Long-term exposure to fine particulate air pollution is associated with ischaemic heart disease and stroke mortality, with excess risks occurring in the range of and below the present US long-term standard for ambient exposure to PM2.5 (12 µg/m3), indicating the need for continued improvements in air pollution abatement for CVD prevention.
大气污染是心血管疾病的一个可改变的风险因素,但在目前美国和其他地区出现的细颗粒物(PM2.5)暴露水平较低的情况下,风险的大小仍存在不确定性。
我们研究了 565477 名年龄在 50 至 71 岁的美国国立卫生研究院-美国退休人员协会饮食与健康研究(NIH-AARP Diet and Health Study)参与者的环境 PM2.5 暴露与特定原因心血管疾病死亡率之间的关系。在 7.5 x 106 人年的随访期间,通过国家死亡索引确定了 41286 例心血管疾病死亡,包括 23328 例缺血性心脏病(IHD)和 5894 例中风死亡。使用混合用地回归(LUR)地统计学模型来估计 PM2.5。使用多变量 Cox 回归模型来估计相对风险(RR)和 95%置信区间(CI)。

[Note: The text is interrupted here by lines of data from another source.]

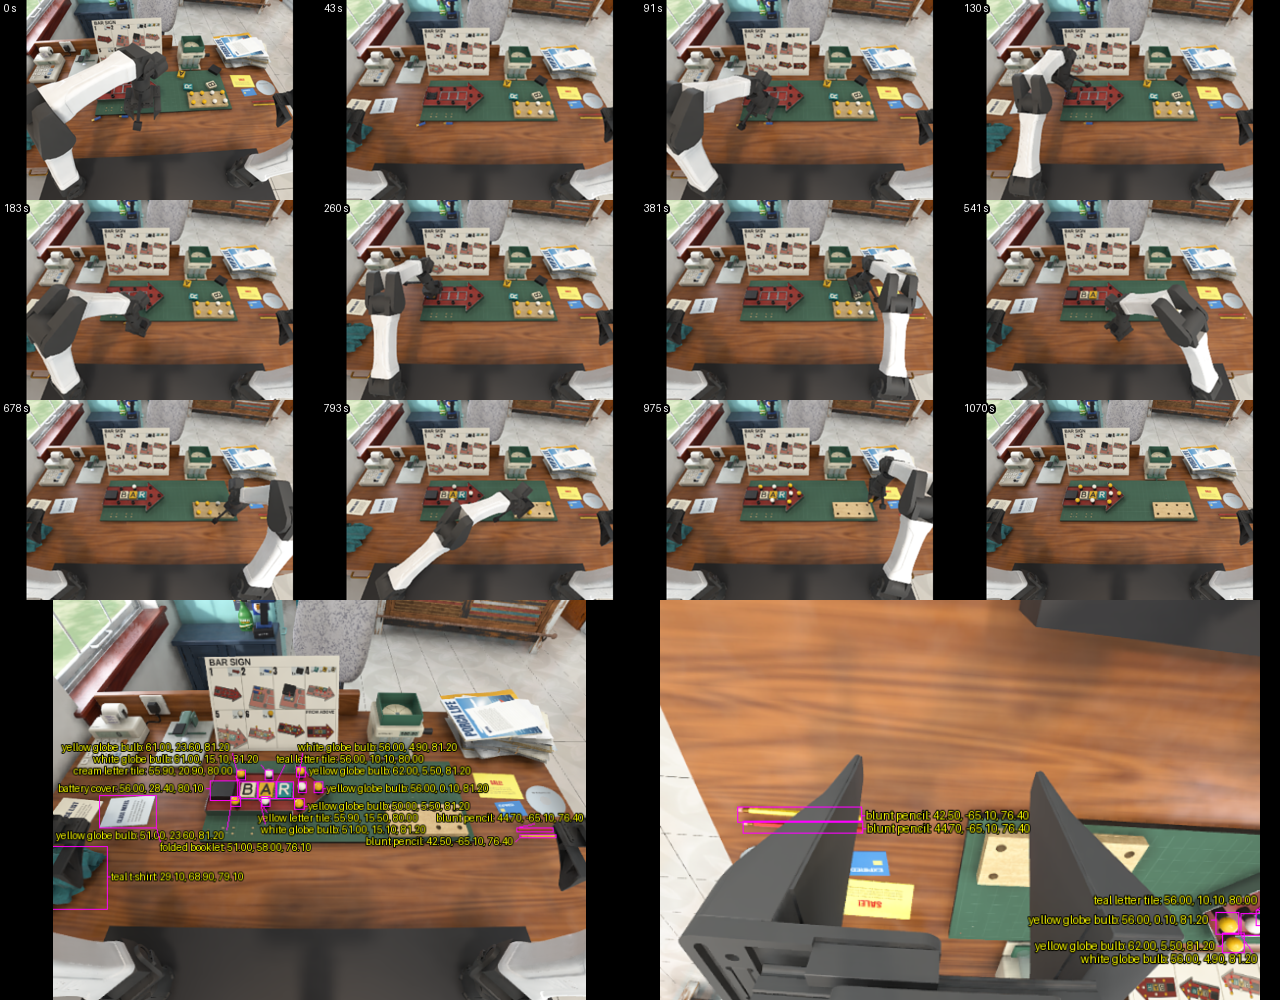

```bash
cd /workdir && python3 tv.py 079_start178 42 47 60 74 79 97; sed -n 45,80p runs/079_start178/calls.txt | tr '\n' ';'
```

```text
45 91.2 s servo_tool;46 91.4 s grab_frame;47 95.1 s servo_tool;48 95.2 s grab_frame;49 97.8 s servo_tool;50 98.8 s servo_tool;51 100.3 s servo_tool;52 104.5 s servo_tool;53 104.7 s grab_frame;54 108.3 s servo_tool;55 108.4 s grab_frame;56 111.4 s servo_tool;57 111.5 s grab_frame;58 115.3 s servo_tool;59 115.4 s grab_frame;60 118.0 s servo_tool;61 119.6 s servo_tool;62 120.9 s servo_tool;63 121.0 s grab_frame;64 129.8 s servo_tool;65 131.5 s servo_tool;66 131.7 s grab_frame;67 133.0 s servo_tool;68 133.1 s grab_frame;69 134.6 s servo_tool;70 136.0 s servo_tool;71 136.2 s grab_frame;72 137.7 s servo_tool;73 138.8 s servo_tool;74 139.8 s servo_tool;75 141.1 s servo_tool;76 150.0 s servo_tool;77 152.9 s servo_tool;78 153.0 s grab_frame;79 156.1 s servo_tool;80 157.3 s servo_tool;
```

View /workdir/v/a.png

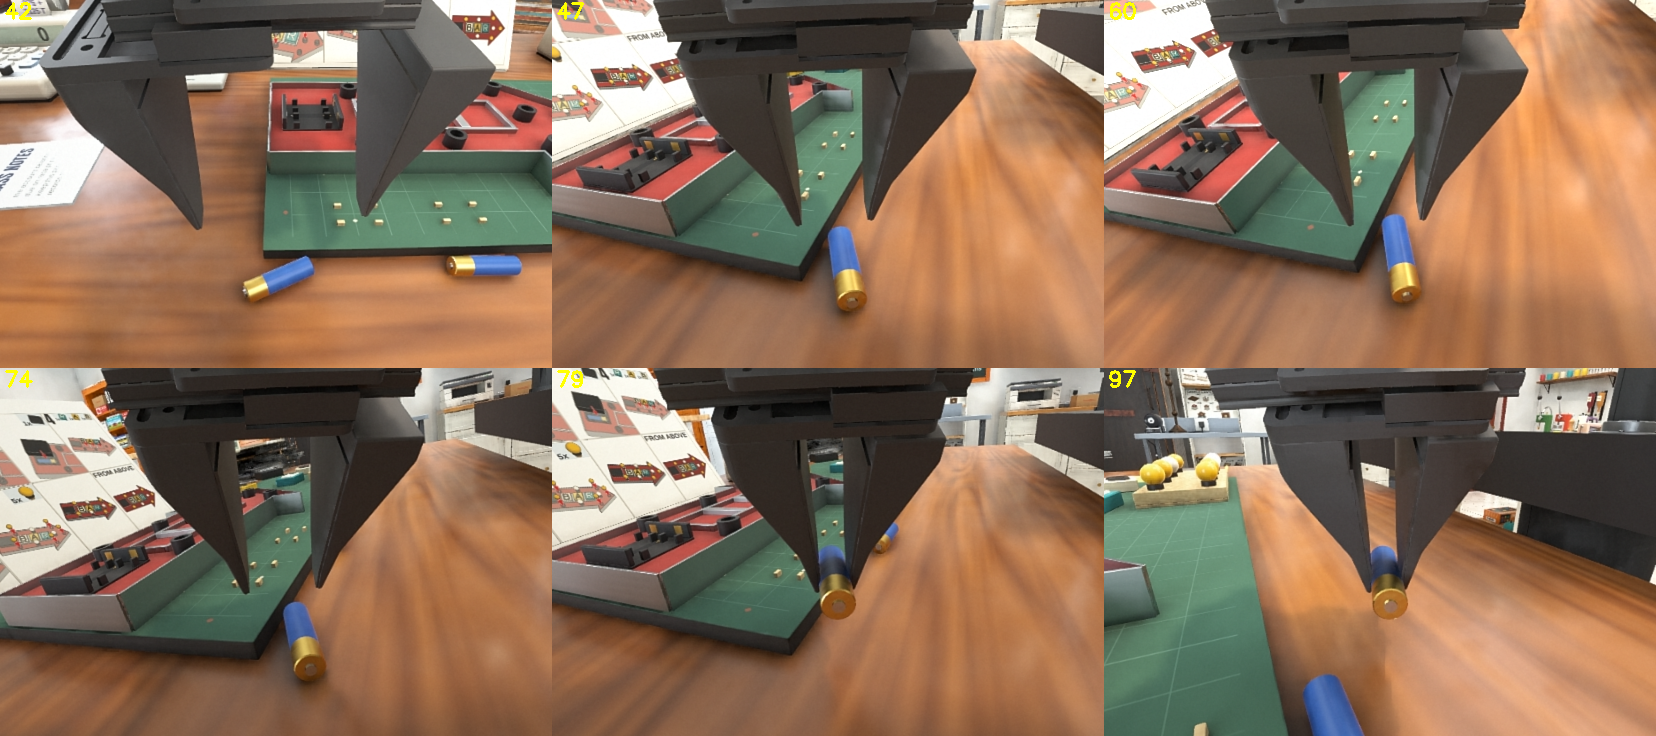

在完全调整的模型中,每增加 10μg/m3 的 PM2.5(总范围为 2.9-28.0μg/m3)与缺血性心脏病死亡率增加 16%相关[风险比(HR)为 1.16;95%CI 为 1.09-1.22],与中风死亡率增加 14%相关(HR 为 1.14;95%CI 为 1.02-1.27)。与 PM2.5 暴露<8μg/m3(参考)相比,PM2.5 暴露在 8-12μg/m3 范围内(CVD:HR 1.04;95%CI 1.00-1.08)、在 12-20μg/m3 范围内(CVD:HR 1.08;95%CI 1.03-1.13)和在 20+μg/m3 范围内(CVD:HR 1.19;95%CI 1.10-1.28)时,CVD 的风险增加。结果在 PM2.5 暴露评估和统计分析的替代方法中是稳健的。
长期暴露于细颗粒物空气污染与缺血性心脏病和中风死亡率有关,在目前美国长期 PM2.5 环境暴露标准(12μg/m3)范围内及以下存在过量风险,表明需要继续改善空气污染控制以预防心血管疾病。